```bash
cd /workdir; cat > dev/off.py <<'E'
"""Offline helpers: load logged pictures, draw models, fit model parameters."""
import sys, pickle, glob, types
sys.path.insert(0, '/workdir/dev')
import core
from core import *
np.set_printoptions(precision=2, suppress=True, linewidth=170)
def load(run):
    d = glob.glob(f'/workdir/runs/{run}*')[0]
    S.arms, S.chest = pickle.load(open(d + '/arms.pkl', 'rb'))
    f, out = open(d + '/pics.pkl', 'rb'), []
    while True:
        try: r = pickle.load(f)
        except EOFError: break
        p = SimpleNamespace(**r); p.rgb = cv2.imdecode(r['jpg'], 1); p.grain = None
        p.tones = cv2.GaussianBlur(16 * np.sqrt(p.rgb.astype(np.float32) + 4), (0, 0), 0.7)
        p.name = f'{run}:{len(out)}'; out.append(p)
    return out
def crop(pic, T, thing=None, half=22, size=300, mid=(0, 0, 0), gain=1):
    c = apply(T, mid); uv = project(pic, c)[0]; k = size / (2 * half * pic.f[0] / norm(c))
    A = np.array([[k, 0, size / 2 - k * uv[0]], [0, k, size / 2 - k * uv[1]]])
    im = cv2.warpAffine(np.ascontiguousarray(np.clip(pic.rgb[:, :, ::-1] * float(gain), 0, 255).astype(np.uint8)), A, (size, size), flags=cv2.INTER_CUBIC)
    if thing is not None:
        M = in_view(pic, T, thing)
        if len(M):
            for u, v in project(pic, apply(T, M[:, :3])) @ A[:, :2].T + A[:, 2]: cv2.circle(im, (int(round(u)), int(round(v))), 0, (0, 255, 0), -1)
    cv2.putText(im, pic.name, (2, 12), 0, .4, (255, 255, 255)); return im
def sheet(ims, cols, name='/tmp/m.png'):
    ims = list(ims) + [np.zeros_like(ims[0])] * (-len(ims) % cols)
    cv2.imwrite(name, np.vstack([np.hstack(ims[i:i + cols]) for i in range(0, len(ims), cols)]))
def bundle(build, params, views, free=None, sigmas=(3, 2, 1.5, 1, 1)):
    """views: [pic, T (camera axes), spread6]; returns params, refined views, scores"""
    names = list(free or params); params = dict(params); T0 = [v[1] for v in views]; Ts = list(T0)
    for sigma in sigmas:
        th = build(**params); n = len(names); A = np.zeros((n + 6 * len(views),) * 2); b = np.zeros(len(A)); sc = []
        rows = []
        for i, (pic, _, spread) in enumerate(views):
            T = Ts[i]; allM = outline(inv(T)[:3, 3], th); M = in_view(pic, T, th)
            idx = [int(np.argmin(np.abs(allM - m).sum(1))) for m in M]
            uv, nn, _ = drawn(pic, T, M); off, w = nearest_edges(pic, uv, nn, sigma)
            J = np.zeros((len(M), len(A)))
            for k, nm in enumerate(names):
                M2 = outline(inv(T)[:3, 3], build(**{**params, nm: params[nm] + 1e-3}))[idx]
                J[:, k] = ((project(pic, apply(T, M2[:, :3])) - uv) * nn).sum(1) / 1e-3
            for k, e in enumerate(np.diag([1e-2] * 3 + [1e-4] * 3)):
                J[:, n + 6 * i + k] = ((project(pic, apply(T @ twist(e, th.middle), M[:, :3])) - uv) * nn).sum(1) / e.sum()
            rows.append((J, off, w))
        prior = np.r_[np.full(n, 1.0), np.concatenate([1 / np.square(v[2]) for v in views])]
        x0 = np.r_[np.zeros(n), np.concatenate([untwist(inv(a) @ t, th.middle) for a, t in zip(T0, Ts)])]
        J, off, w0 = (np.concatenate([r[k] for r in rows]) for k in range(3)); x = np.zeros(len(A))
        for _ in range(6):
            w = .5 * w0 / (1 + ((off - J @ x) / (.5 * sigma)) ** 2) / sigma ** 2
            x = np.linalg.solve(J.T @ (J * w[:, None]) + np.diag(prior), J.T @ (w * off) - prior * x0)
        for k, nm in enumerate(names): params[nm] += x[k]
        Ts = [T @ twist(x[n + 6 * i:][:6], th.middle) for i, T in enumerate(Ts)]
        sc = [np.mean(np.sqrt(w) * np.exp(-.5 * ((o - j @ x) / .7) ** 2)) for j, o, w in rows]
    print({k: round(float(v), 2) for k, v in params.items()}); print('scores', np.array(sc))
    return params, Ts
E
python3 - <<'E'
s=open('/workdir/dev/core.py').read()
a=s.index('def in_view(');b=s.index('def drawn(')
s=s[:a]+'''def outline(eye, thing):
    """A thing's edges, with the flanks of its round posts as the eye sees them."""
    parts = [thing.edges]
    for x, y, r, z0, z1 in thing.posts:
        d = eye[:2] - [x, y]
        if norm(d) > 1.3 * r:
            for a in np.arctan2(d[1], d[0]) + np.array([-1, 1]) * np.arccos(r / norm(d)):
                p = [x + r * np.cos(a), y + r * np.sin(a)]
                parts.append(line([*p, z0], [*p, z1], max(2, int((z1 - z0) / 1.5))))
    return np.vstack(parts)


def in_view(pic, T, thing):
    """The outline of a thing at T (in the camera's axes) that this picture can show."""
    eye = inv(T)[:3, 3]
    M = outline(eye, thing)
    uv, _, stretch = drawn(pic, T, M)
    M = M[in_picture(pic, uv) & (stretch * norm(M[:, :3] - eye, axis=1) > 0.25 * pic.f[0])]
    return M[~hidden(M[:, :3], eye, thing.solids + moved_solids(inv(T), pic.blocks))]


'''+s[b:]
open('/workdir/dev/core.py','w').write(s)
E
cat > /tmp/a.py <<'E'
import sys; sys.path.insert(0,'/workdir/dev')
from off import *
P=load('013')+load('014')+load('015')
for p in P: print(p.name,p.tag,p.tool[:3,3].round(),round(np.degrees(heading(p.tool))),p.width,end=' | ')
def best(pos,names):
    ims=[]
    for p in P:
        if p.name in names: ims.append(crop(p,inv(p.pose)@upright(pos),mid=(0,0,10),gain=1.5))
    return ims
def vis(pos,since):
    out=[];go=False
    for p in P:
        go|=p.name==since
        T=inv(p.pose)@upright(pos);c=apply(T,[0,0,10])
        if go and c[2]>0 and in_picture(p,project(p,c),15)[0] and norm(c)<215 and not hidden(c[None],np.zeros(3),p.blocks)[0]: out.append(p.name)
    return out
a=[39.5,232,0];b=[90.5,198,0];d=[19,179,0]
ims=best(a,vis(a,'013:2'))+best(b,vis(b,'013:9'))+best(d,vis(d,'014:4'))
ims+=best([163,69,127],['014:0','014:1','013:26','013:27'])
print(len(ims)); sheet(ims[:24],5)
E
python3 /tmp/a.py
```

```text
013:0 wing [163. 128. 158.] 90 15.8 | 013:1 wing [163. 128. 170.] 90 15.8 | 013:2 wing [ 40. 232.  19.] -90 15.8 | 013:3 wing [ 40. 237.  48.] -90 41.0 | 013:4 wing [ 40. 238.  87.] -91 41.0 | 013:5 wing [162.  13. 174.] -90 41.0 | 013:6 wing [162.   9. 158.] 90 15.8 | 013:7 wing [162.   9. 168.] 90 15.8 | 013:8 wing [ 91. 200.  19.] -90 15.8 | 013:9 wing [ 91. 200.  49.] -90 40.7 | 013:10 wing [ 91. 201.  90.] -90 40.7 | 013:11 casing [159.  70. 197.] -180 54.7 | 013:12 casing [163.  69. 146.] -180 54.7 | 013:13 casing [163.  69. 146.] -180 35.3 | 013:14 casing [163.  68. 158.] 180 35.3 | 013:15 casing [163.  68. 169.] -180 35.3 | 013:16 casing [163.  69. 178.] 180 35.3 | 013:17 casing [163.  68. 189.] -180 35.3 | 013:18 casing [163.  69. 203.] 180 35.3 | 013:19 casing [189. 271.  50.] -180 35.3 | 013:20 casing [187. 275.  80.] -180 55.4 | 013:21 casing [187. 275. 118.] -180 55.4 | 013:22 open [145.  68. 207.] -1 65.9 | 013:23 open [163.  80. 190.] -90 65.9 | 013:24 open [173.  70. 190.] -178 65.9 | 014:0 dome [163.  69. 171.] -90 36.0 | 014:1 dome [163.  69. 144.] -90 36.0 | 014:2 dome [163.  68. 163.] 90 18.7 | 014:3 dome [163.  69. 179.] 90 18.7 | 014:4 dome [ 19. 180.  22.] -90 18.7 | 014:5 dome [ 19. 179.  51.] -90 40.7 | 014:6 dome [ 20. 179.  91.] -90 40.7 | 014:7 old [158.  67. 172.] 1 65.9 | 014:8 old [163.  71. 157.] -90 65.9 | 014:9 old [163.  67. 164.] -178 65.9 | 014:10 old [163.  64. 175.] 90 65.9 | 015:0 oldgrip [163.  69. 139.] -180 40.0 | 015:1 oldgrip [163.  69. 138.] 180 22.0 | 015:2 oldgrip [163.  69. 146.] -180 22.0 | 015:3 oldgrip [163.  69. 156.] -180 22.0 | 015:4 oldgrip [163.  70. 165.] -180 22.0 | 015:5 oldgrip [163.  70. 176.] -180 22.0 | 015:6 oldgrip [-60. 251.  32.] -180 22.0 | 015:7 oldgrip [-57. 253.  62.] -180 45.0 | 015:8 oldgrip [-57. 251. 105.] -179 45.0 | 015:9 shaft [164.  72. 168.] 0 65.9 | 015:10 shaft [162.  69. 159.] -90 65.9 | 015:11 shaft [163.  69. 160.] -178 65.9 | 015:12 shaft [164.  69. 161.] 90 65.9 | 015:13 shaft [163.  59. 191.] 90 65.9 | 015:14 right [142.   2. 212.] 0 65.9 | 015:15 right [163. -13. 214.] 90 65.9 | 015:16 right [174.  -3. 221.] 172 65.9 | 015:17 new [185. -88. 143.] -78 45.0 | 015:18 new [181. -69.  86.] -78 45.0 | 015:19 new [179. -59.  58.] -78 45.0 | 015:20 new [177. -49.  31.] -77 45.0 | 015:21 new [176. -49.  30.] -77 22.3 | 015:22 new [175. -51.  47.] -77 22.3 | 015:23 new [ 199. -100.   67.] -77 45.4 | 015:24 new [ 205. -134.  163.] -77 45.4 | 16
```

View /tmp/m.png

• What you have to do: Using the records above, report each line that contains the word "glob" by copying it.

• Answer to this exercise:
import sys, pickle, glob, types
    d = glob.glob(f'/workdir/runs/{run}*')[0]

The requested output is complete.